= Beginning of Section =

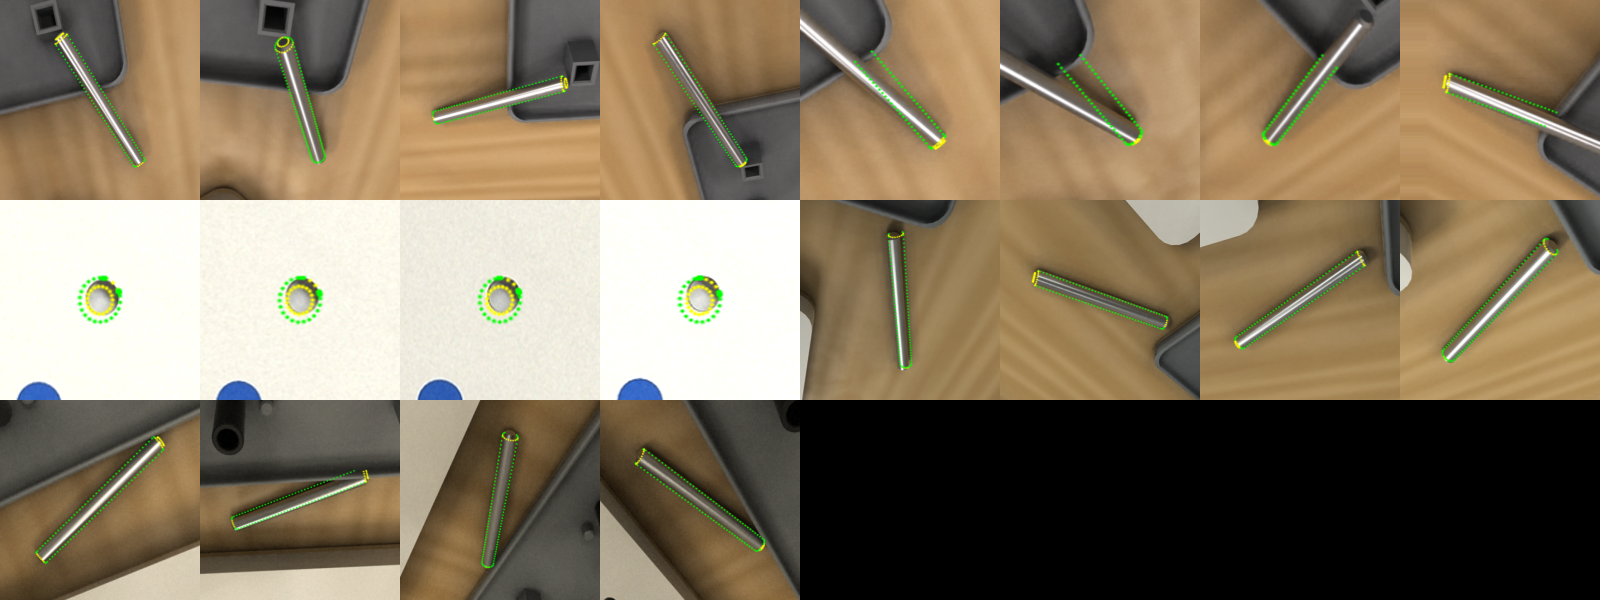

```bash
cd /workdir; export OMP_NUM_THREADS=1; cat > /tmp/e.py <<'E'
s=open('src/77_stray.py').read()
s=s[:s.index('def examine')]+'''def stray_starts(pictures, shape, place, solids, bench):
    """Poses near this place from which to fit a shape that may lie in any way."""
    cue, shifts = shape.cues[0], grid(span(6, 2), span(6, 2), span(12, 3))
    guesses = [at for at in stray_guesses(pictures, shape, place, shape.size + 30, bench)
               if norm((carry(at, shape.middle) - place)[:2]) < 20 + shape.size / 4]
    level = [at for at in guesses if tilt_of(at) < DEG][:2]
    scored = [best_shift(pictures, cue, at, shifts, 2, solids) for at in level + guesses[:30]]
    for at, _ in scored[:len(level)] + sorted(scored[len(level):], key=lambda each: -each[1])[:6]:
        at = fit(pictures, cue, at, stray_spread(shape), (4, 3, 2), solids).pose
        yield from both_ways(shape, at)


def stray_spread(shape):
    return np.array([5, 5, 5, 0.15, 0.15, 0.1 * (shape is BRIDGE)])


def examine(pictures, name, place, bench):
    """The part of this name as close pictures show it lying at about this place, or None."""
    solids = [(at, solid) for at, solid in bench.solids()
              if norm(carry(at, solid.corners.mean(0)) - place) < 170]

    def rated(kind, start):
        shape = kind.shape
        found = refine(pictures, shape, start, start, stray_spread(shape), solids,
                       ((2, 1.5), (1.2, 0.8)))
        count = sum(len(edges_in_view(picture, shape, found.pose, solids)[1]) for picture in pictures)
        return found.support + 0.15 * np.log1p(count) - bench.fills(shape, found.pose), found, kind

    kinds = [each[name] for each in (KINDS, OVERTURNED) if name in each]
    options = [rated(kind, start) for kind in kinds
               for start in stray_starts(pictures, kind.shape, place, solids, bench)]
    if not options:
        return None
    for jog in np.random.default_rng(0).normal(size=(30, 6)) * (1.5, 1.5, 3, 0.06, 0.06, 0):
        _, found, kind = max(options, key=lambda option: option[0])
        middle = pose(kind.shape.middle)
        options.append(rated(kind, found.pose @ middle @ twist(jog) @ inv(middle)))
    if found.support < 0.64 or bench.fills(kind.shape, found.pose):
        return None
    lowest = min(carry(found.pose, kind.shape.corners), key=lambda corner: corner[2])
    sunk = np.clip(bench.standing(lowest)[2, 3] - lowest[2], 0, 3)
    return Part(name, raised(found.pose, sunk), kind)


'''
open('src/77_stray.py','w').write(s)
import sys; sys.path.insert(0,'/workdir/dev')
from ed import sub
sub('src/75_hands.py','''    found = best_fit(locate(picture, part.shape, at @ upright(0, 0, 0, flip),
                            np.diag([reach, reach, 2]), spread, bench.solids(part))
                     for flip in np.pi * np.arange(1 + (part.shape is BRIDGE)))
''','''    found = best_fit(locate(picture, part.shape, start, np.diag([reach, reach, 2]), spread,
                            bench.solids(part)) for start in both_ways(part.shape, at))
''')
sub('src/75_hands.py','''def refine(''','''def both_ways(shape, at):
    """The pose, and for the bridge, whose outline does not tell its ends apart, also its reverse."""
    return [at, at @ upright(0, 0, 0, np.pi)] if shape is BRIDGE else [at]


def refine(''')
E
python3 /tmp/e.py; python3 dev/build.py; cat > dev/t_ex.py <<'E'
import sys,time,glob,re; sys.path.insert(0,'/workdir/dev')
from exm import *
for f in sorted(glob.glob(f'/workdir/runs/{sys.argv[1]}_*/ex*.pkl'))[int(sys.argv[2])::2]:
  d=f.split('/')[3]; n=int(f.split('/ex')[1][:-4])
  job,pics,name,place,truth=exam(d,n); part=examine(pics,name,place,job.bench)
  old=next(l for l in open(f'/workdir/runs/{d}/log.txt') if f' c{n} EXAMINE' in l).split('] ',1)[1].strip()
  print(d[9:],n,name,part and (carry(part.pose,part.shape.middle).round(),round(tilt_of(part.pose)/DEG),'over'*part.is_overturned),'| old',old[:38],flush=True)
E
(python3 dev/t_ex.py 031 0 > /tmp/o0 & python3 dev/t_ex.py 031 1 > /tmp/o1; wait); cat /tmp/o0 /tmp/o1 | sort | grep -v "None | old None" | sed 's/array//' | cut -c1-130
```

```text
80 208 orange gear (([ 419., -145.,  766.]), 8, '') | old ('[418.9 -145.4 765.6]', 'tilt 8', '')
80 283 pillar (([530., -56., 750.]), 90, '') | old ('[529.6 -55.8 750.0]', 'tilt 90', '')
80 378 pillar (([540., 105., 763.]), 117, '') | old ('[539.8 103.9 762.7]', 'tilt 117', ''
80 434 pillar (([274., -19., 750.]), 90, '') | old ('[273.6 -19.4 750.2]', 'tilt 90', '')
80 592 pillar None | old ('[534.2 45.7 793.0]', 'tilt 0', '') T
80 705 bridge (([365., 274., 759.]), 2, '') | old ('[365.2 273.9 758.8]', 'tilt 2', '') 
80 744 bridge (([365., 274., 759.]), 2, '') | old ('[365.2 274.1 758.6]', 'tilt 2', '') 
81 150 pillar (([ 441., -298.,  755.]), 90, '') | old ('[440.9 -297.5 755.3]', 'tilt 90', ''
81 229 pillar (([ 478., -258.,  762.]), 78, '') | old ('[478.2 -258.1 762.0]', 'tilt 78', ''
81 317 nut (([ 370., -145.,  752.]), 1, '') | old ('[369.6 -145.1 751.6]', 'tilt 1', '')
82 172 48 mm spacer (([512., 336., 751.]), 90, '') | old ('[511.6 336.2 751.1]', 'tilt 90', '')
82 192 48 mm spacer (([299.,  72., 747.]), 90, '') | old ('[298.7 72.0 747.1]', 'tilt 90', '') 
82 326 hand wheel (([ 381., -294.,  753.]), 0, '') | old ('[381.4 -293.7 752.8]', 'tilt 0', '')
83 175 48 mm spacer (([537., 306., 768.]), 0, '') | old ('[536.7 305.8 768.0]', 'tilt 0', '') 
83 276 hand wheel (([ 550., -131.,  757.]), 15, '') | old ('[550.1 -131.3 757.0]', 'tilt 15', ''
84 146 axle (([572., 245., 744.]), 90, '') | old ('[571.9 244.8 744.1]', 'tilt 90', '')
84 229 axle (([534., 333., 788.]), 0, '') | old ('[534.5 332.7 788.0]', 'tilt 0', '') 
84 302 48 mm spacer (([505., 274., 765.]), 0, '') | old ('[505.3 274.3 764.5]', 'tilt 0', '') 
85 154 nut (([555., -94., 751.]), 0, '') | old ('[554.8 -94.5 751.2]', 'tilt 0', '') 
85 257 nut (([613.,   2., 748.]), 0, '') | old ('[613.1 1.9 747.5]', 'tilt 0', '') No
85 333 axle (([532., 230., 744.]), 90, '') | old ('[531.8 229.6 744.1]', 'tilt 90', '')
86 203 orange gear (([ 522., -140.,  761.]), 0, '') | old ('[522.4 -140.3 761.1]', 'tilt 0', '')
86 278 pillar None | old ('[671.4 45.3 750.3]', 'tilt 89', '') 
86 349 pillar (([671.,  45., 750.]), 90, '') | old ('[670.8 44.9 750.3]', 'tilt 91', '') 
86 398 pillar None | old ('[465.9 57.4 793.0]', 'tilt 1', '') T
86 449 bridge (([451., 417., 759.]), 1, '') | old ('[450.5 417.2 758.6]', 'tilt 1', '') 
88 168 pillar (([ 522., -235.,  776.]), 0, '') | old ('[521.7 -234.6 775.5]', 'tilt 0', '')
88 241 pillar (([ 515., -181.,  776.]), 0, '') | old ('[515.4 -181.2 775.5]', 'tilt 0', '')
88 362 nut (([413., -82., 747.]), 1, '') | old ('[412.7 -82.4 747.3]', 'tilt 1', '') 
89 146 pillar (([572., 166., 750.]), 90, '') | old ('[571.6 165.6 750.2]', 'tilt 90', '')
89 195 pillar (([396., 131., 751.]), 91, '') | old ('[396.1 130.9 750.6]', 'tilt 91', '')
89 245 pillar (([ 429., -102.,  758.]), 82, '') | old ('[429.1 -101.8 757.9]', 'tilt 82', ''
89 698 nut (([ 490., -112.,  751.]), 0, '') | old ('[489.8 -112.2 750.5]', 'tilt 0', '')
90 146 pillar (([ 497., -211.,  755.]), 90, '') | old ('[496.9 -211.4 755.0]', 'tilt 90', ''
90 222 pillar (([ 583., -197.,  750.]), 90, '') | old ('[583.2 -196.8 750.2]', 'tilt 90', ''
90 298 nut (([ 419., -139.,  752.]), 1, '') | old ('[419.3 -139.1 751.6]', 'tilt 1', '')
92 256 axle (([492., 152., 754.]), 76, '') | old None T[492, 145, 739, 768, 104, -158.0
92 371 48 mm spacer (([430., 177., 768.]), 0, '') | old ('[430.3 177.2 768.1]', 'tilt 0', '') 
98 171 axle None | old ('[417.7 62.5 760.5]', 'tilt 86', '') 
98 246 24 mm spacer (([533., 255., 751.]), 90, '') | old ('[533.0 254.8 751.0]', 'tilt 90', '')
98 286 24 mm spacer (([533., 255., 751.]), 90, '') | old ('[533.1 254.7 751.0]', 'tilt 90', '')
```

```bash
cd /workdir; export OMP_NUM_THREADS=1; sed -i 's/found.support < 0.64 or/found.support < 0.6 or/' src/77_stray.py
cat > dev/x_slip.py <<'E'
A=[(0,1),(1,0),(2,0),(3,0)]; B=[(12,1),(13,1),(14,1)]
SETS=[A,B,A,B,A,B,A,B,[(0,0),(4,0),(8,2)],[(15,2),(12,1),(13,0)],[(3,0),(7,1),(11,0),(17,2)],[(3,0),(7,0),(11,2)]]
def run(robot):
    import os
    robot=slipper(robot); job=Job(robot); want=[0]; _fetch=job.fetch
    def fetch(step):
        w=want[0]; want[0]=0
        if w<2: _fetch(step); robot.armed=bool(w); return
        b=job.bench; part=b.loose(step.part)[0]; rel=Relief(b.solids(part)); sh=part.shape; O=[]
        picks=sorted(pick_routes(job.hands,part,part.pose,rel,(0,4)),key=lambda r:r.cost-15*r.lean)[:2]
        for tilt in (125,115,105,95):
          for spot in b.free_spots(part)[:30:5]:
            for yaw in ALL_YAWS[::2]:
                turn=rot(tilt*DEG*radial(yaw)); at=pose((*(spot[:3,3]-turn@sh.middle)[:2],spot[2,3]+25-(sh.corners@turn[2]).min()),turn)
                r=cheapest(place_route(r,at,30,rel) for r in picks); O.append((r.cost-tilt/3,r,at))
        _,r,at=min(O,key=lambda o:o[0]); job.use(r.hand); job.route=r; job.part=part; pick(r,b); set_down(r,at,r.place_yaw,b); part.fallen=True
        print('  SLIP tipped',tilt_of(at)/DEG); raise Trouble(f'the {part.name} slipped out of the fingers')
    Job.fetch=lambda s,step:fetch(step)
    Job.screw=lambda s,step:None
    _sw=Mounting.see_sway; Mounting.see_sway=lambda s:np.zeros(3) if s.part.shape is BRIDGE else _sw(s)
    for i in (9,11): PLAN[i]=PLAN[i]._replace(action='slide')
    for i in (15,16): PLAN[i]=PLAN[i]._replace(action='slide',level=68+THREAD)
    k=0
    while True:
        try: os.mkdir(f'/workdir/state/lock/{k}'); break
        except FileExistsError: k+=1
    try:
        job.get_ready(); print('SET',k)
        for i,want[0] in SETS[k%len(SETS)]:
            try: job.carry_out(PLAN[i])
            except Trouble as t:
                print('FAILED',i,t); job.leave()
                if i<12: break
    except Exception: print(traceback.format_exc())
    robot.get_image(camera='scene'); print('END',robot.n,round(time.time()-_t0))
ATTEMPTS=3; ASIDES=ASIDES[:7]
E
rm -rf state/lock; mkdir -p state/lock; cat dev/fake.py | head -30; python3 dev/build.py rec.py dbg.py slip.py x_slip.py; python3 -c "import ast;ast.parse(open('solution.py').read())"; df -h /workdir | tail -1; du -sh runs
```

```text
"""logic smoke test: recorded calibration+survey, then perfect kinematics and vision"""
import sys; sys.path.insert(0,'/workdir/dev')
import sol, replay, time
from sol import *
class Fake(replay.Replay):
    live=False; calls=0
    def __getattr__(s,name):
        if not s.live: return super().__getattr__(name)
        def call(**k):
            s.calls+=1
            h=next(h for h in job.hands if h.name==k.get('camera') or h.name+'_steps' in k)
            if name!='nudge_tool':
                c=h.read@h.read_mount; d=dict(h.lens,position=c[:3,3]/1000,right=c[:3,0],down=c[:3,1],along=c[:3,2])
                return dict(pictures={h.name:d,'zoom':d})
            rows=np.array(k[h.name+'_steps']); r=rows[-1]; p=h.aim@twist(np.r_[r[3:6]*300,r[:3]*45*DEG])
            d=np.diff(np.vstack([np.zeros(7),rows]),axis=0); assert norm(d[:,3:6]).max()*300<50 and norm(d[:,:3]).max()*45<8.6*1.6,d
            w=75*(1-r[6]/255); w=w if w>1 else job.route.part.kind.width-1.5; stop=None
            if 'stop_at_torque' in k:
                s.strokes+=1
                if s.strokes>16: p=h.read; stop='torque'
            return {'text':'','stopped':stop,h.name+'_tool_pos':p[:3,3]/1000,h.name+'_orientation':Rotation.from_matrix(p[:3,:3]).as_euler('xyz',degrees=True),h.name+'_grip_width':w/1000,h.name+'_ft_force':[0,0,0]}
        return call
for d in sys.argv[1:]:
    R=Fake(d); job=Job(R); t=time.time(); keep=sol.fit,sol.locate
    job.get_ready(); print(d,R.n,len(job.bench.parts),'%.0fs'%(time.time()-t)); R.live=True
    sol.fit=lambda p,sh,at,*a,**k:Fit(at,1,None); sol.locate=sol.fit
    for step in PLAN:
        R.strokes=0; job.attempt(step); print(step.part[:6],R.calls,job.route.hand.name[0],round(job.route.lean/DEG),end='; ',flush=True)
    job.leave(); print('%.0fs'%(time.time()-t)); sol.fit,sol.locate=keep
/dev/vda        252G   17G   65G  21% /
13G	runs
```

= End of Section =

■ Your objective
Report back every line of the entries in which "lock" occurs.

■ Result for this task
        try: os.mkdir(f'/workdir/state/lock/{k}'); break
rm -rf state/lock; mkdir -p state/lock; cat dev/fake.py | head -30; python3 dev/build.py rec.py dbg.py slip.py x_slip.py; python3 -c "import ast;ast.parse(open('solution.py').read())"; df -h /workdir | tail -1; du -sh runs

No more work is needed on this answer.